Personal information
- Full name: Preston Riki
- Born: 24 March 1998 (age 28) Rawene, Northland Region, New Zealand
- Height: 195 cm (6 ft 5 in)
- Weight: 106 kg (16 st 10 lb)

Playing information
- Position: Second-row, Prop
Club
| Years | Team | Pld | T | G | FG | P |
| 2024–25 | Penrith Panthers | 3 | 0 | 0 | 0 | 0 |
| 2026– | Brisbane Broncos | 10 | 0 | 0 | 0 | 0 |
|  | Total | 13 | 0 | 0 | 0 | 0 |
Representative
| Years | Team | Pld | T | G | FG | P |
| 2023–26 | Māori All Stars | 2 | 1 | 0 | 0 | 4 |
- Source: As of 25 July 2026

= Preston Riki =

New Zealand rugby league footballer

Preston Riki is a New Zealand rugby league footballer who plays as a prop for the Brisbane Broncos in the National Rugby League.
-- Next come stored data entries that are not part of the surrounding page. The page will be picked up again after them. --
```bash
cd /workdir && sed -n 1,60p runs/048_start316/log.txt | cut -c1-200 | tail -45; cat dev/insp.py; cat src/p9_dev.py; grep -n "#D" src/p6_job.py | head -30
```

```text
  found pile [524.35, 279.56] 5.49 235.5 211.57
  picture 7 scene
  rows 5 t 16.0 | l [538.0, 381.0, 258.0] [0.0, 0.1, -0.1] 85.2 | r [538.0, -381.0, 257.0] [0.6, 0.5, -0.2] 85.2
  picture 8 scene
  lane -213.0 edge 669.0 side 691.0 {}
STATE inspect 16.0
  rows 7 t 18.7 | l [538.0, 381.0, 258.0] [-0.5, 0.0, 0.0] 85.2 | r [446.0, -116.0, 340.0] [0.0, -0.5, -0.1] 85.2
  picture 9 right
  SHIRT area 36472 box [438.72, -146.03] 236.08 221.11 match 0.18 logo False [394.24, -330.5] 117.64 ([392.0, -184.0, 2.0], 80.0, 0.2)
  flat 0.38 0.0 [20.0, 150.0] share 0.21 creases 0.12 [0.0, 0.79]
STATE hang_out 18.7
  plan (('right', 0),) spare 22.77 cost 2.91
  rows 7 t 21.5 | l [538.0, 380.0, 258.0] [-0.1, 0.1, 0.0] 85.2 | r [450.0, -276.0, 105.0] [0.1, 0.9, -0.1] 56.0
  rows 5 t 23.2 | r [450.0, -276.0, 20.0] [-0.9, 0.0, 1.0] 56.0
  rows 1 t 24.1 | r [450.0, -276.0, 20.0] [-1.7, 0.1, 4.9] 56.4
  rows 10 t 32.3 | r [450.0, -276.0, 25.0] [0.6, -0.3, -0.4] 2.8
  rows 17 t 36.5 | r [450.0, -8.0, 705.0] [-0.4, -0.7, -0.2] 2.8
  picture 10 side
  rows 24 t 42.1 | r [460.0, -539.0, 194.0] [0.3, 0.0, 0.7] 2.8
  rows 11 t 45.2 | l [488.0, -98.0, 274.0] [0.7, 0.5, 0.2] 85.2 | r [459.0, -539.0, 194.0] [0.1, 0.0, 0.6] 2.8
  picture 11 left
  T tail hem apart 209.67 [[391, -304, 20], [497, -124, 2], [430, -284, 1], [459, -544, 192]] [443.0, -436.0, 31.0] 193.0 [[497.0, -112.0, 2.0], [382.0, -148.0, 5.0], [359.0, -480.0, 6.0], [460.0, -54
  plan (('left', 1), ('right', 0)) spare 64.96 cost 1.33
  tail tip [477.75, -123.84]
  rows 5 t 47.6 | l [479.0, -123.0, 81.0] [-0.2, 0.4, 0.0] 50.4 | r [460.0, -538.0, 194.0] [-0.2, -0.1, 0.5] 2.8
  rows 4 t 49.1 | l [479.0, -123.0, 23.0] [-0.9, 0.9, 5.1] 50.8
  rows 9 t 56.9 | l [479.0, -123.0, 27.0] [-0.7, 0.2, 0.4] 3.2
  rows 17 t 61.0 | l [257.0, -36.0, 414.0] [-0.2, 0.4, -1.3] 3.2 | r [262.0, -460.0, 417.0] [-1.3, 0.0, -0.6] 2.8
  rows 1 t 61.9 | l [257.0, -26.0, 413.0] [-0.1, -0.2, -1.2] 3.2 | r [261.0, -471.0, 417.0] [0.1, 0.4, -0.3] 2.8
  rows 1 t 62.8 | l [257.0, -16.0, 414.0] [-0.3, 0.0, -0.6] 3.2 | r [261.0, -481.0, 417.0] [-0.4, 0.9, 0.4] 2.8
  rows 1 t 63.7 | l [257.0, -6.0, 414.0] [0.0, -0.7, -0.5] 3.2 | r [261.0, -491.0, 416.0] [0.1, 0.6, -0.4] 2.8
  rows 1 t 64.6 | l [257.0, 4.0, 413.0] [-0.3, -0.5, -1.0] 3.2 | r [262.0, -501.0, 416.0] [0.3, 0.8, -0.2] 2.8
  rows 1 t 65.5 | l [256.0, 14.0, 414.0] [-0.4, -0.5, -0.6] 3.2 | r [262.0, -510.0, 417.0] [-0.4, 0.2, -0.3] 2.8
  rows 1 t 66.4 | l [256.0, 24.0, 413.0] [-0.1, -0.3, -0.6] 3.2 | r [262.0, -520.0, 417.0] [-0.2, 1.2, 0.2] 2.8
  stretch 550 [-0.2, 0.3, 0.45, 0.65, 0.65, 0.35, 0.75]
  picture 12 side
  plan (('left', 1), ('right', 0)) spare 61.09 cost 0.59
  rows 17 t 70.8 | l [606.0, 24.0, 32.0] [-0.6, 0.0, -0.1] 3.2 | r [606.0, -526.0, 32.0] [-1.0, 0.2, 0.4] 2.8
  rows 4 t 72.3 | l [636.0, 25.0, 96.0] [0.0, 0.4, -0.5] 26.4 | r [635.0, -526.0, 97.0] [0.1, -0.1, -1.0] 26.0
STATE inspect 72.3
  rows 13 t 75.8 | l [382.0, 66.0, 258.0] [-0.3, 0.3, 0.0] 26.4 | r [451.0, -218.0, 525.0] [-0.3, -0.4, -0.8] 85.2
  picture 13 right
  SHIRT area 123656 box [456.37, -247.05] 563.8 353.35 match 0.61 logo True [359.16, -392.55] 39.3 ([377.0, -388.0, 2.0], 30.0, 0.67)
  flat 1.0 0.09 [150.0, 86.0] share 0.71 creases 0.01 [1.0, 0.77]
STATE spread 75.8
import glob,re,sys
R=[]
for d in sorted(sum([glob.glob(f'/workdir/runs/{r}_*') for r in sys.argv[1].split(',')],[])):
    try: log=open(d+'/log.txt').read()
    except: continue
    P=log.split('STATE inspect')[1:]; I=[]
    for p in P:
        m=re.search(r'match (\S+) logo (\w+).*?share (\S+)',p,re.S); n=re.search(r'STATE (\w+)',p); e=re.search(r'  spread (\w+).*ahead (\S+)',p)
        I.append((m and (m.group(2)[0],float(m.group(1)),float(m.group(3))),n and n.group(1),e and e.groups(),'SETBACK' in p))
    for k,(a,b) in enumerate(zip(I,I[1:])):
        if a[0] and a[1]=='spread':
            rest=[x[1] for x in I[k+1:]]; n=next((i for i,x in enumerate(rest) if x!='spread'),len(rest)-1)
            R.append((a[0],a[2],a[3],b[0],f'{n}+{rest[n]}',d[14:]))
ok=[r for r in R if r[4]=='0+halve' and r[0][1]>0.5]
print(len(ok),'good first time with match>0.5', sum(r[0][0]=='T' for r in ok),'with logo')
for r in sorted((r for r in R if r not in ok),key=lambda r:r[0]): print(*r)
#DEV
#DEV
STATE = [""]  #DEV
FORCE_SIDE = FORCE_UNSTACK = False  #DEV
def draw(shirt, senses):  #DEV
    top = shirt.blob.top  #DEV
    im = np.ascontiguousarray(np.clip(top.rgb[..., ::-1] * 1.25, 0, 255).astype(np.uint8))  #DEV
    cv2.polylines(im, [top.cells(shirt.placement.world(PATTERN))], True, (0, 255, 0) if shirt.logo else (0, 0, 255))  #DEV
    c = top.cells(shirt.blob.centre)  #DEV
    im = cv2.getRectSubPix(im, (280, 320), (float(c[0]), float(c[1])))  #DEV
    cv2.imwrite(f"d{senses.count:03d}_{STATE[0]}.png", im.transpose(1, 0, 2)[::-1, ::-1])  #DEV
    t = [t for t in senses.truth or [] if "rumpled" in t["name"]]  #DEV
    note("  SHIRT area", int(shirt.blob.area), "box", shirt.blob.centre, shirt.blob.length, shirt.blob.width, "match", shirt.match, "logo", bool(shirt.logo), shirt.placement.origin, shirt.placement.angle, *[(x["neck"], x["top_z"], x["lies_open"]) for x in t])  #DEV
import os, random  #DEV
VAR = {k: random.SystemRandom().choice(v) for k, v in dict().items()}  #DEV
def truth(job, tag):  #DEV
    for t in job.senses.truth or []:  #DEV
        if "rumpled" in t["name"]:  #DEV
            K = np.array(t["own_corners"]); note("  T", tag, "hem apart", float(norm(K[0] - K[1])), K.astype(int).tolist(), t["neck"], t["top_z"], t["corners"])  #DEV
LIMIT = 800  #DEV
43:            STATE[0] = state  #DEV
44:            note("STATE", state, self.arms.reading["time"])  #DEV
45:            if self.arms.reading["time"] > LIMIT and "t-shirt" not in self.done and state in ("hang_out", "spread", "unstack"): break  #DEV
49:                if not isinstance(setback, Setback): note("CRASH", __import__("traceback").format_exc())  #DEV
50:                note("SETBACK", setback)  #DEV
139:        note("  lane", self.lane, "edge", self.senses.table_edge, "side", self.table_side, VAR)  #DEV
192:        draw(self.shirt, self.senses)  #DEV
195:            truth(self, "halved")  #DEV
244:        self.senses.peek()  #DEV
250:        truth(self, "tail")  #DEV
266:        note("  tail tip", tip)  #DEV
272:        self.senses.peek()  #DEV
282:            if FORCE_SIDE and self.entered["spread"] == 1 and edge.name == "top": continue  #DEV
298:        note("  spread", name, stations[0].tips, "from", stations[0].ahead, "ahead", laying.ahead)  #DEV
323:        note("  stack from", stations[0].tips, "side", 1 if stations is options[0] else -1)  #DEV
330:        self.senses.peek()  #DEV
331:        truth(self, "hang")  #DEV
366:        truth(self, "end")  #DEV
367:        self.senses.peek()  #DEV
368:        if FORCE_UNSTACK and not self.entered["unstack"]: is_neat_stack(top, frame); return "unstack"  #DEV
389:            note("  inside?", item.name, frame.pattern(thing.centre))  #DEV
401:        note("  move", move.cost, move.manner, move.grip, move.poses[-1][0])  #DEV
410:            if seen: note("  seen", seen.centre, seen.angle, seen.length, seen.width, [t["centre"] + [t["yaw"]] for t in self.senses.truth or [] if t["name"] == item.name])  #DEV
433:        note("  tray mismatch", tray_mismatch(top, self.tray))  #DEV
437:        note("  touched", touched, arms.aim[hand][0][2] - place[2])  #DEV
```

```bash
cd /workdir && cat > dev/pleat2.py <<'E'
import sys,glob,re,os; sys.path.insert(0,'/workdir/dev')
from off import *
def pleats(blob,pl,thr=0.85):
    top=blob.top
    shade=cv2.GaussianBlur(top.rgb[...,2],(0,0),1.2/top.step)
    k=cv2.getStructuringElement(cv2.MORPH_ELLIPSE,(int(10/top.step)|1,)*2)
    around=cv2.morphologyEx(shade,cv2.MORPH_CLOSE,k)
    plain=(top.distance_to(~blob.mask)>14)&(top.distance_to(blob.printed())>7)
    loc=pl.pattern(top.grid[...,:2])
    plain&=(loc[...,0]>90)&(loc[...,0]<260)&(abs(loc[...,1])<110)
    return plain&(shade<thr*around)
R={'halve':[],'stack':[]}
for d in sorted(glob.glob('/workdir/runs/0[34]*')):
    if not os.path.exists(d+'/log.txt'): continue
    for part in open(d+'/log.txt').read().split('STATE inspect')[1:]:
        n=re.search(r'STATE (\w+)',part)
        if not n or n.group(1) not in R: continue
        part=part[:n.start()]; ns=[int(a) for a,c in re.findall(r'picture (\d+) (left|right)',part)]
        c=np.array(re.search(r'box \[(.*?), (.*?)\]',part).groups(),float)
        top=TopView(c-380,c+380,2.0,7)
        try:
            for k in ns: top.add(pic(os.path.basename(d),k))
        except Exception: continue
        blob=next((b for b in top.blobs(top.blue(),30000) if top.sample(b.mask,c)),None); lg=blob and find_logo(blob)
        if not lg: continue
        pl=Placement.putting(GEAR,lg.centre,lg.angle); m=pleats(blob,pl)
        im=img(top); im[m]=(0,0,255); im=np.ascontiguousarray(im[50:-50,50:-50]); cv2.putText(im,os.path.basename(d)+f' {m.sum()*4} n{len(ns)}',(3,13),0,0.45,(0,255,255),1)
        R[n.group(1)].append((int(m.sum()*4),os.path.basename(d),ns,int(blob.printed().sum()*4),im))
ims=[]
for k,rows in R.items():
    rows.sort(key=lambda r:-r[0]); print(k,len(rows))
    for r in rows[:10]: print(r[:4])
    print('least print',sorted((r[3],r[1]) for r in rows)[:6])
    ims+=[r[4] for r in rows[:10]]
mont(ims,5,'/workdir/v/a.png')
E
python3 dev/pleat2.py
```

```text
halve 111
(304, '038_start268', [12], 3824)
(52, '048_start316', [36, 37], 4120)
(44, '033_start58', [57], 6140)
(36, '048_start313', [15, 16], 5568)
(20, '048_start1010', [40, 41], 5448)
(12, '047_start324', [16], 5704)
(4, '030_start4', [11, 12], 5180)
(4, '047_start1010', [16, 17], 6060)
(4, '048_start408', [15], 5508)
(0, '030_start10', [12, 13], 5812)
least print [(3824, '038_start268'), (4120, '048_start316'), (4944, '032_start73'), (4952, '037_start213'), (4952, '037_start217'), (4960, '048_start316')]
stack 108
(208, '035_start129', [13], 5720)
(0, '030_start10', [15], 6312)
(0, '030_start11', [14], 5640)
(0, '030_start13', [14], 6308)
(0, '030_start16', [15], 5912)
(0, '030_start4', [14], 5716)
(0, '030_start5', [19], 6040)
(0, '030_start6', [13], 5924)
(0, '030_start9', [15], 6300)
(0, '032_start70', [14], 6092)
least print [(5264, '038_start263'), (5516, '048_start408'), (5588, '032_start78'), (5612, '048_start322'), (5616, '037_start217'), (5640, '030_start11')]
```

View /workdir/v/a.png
He previously played for the Penrith Panthers in the National Rugby League (NRL).

==Playing career==
===2023===
In the 2023 All Stars match, Riki played for the Māori All Stars and scored a try in a 24-28 losing effort.

===2024===
Riki made his first grade debut in round 13 of the 2024 NRL season against the St. George Illawarra Dragons off the interchange bench.

===2025===
In round 26 of the 2025 NRL season, Riki was called into the Penrith side for their match against Canterbury.
On 9 September, it was announced that Riki would be departing Penrith at the end of the 2025 NRL season after not being offered a new contract by the club.

===2026===
Riki joined the Brisbane Broncos on a train and trial for pre season, In round 8 of the 2026 NRL season, Riki made his club debut for the Brisbane Broncos in a 32-12 win over the Canterbury. On 22 May, the Brisbane outfit announced Riki had re-signed with the club for a further two years.